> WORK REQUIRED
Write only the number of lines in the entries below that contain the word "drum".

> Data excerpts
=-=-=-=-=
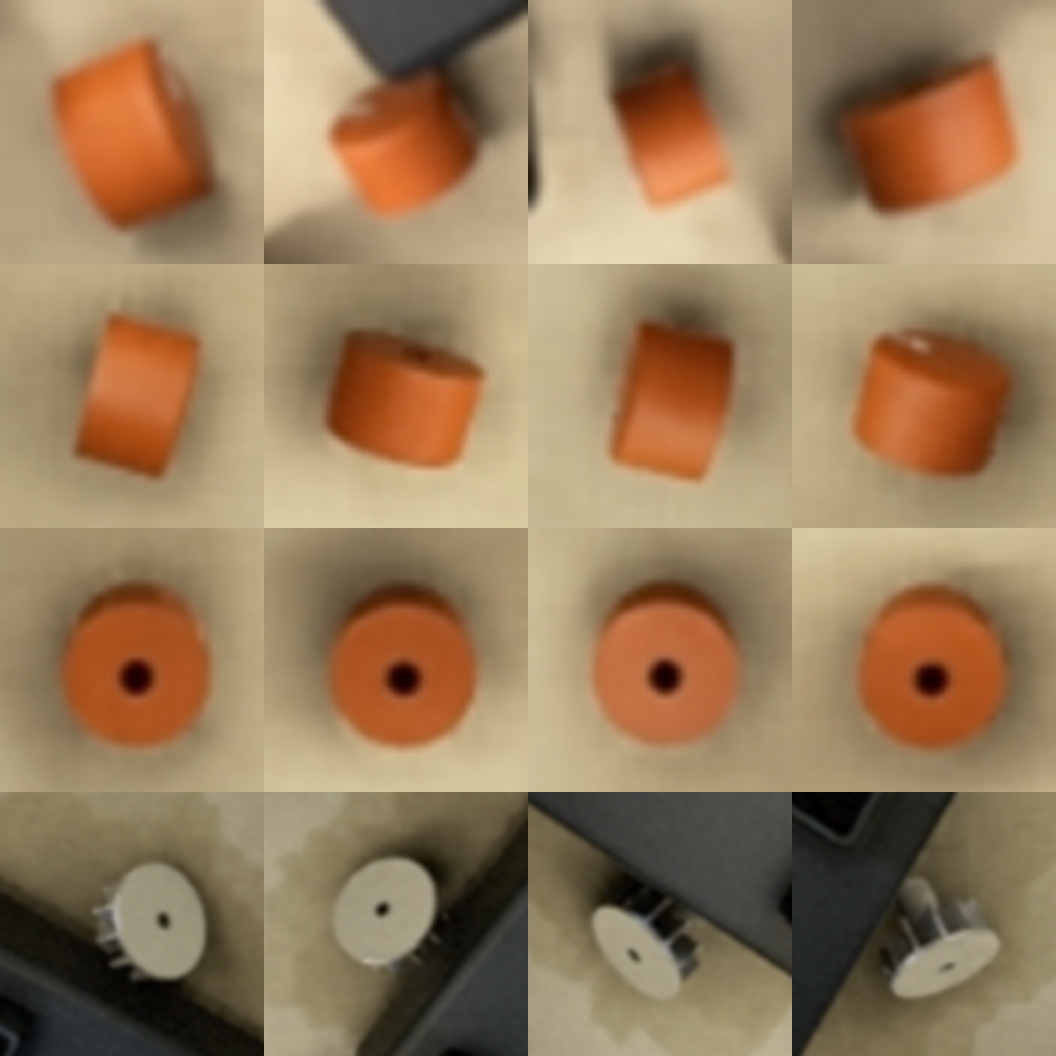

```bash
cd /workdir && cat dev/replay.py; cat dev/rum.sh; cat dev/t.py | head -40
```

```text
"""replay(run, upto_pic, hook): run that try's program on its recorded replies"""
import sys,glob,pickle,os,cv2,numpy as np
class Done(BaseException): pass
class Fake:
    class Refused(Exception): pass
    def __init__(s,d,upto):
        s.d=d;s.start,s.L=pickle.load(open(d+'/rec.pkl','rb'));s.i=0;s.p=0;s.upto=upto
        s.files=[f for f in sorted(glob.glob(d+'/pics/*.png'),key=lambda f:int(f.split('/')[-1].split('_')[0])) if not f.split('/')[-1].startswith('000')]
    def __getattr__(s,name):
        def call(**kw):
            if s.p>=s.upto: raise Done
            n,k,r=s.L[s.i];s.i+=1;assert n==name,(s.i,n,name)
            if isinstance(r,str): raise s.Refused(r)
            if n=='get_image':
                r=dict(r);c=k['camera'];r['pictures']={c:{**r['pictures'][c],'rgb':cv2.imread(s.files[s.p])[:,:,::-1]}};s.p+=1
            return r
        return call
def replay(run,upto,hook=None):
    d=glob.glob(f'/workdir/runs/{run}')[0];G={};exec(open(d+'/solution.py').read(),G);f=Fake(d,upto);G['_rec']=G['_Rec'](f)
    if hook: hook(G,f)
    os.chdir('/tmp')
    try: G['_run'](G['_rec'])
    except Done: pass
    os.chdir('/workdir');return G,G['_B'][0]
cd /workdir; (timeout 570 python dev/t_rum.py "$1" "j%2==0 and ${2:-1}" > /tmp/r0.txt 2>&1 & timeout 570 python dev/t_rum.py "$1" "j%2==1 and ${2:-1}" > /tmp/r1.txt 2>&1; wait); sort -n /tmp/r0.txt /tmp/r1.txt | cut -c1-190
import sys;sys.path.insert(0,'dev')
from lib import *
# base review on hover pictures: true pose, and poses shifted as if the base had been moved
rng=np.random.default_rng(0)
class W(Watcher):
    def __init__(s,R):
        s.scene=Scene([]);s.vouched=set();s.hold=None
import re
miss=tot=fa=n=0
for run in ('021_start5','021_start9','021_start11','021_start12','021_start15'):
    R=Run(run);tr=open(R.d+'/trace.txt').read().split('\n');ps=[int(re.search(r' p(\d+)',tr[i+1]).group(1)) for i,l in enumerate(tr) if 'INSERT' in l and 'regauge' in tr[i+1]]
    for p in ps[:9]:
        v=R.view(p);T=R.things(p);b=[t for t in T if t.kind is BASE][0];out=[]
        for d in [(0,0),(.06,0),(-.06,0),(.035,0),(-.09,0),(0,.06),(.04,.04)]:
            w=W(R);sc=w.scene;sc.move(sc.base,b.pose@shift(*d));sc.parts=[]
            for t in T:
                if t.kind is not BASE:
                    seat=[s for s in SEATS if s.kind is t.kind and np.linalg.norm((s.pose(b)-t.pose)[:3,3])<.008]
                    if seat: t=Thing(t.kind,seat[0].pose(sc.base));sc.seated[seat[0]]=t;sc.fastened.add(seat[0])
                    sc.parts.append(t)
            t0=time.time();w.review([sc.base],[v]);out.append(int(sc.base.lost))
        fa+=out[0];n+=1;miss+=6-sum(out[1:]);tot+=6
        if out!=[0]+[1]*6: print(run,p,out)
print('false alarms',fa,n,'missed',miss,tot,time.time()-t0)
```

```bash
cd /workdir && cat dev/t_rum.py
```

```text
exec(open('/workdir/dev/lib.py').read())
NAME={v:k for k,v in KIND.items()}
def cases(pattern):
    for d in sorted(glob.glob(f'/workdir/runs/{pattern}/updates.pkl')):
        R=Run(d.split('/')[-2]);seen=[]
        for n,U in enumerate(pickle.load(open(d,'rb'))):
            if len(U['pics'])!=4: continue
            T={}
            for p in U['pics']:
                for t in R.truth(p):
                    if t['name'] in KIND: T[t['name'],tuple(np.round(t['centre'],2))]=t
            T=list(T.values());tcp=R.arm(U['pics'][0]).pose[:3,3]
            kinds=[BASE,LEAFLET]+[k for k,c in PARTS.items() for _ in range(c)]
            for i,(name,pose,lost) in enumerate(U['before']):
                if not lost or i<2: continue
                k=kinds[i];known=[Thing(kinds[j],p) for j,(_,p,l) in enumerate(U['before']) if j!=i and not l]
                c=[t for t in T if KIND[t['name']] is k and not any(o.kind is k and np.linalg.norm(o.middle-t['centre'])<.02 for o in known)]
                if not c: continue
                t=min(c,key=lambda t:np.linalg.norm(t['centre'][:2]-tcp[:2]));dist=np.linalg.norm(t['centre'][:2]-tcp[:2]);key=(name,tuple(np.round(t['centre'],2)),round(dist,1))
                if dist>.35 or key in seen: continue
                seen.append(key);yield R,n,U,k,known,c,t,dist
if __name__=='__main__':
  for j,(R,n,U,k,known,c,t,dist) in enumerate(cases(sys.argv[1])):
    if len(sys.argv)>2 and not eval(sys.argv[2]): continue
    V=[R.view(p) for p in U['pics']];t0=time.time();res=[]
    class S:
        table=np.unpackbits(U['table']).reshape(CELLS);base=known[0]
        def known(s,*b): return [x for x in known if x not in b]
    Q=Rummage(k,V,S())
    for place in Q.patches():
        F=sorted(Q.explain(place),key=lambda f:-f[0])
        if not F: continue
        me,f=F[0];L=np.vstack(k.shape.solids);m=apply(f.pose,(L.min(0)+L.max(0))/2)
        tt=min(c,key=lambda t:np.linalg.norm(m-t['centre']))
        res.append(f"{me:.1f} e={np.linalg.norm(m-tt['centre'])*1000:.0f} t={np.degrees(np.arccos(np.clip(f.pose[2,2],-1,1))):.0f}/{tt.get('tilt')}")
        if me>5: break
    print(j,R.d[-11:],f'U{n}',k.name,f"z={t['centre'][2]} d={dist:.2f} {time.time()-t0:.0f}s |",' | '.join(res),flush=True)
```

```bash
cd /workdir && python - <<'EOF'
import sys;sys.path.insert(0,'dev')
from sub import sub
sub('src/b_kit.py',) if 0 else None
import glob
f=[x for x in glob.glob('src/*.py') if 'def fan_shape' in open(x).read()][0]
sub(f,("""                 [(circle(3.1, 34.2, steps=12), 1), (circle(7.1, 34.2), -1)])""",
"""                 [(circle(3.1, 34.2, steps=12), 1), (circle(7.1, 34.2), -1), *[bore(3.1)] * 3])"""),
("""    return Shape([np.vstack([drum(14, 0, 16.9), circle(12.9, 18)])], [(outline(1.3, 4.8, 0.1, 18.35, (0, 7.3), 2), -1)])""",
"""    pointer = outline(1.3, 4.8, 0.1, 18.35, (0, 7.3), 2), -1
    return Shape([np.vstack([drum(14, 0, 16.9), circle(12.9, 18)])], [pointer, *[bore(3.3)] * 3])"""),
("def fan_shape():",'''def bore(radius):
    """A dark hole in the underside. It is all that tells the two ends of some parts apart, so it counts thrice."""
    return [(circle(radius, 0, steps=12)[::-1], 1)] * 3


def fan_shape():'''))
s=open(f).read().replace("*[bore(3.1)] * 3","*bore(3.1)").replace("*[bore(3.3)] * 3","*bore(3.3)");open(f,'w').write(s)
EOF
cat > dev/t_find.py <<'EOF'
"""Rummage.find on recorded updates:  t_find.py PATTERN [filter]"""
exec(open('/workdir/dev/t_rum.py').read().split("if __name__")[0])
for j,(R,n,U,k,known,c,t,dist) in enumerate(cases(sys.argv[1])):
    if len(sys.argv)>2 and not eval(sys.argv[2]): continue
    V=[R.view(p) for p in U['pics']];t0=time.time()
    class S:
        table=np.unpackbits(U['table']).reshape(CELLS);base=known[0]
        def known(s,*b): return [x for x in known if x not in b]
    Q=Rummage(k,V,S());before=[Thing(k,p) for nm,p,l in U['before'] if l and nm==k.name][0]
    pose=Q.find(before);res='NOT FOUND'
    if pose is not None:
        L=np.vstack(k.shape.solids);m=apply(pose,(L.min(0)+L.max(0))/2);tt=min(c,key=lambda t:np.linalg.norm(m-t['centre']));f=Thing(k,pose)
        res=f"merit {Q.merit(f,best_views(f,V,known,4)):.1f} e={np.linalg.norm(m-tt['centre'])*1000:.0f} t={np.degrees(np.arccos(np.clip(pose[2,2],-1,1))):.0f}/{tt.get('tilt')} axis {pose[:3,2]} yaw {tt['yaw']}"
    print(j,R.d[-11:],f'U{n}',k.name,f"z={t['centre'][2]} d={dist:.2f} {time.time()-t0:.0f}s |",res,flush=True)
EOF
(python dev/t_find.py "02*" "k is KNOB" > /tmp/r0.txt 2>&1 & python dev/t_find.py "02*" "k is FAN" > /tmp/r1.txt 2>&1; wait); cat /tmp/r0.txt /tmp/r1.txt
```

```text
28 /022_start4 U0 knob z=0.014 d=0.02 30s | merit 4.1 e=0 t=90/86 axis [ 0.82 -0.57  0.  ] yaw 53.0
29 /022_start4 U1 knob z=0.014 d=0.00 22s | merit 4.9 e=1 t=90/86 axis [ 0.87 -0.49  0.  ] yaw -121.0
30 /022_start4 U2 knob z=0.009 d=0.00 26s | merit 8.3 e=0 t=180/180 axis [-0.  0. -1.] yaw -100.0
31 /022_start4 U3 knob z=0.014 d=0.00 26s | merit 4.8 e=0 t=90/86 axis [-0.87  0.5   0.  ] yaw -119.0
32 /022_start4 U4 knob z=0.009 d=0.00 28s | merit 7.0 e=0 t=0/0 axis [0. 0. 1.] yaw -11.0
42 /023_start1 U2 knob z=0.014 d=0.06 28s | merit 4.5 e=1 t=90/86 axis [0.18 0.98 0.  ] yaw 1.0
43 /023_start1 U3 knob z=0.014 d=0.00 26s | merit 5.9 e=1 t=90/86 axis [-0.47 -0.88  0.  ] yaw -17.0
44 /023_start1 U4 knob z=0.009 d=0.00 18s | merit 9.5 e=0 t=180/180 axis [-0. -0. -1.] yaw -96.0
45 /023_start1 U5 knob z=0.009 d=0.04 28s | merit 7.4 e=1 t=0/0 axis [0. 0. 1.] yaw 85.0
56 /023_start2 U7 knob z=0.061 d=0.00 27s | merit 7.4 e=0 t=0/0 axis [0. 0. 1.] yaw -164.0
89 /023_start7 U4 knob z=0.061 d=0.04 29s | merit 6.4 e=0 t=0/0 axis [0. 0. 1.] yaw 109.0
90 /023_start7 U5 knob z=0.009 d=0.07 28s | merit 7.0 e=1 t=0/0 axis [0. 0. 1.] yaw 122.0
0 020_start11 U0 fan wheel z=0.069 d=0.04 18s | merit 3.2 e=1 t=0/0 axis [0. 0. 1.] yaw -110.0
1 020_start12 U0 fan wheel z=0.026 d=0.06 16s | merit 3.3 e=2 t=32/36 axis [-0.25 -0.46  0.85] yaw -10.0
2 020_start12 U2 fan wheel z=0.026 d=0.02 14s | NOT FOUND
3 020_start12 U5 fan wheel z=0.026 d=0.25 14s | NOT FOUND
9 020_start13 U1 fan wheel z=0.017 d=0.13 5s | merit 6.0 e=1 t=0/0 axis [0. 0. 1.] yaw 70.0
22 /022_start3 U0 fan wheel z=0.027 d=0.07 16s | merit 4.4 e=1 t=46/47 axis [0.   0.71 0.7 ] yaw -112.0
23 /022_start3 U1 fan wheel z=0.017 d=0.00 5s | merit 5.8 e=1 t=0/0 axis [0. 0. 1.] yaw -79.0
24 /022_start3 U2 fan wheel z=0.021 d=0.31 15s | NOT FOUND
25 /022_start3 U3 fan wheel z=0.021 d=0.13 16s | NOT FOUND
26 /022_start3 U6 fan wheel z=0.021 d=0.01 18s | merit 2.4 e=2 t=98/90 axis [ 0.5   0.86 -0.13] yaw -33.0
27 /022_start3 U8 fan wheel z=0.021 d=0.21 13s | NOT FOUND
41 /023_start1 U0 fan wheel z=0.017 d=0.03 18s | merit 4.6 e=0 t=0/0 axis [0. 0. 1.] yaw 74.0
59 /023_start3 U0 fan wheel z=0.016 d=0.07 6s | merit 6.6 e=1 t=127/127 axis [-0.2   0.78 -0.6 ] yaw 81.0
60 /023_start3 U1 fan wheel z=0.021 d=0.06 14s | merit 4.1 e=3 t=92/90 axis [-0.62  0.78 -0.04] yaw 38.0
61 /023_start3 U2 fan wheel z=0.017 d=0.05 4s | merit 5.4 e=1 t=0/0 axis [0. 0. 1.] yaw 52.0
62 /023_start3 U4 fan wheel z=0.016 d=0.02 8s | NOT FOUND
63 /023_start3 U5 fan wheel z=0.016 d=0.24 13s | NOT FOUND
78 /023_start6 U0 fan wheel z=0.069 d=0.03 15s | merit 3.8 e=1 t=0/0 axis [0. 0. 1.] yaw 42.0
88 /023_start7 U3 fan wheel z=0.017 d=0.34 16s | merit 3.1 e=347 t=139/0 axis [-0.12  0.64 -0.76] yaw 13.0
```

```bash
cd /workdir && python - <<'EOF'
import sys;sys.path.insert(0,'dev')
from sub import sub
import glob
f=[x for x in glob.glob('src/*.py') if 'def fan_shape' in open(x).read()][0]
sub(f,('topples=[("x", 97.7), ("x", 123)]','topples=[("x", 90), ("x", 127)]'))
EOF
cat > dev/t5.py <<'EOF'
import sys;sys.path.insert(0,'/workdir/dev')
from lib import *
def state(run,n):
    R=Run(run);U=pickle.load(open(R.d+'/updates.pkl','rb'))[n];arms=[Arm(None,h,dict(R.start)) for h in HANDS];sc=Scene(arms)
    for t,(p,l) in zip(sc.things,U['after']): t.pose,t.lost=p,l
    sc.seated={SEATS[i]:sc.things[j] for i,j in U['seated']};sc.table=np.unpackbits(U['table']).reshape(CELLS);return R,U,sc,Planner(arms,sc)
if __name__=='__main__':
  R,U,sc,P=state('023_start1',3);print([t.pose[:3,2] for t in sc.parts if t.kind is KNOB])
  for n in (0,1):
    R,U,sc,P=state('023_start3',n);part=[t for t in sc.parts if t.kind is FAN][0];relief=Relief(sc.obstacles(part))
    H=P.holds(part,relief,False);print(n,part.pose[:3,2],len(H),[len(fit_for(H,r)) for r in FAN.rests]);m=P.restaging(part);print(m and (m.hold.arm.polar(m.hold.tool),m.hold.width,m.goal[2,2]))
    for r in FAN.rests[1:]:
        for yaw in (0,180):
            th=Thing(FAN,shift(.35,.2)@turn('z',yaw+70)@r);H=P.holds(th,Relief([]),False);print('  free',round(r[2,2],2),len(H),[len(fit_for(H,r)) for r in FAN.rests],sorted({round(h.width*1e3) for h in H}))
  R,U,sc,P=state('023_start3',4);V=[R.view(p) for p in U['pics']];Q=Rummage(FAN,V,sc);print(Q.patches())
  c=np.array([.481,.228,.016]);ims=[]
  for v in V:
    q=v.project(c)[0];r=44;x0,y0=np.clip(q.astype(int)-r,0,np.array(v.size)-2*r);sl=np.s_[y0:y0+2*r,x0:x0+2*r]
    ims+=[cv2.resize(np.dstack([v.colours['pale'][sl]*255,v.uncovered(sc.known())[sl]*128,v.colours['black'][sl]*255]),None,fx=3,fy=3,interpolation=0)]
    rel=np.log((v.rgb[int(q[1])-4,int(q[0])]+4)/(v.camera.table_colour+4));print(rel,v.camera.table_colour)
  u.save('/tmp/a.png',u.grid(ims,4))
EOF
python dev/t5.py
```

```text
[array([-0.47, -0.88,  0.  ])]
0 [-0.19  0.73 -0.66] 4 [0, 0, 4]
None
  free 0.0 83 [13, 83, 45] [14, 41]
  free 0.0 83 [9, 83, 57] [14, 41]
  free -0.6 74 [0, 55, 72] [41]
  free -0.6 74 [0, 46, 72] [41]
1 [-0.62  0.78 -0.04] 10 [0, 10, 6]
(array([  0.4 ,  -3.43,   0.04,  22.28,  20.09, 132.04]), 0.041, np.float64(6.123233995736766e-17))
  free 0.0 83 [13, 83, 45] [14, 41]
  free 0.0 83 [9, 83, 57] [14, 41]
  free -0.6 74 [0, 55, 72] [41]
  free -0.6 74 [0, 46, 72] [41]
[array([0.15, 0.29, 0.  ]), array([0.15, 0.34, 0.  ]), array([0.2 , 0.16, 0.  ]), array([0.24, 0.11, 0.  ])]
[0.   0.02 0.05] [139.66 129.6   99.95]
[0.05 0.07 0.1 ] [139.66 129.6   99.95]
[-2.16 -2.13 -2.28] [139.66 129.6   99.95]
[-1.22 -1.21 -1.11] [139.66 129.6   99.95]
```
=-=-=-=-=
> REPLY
2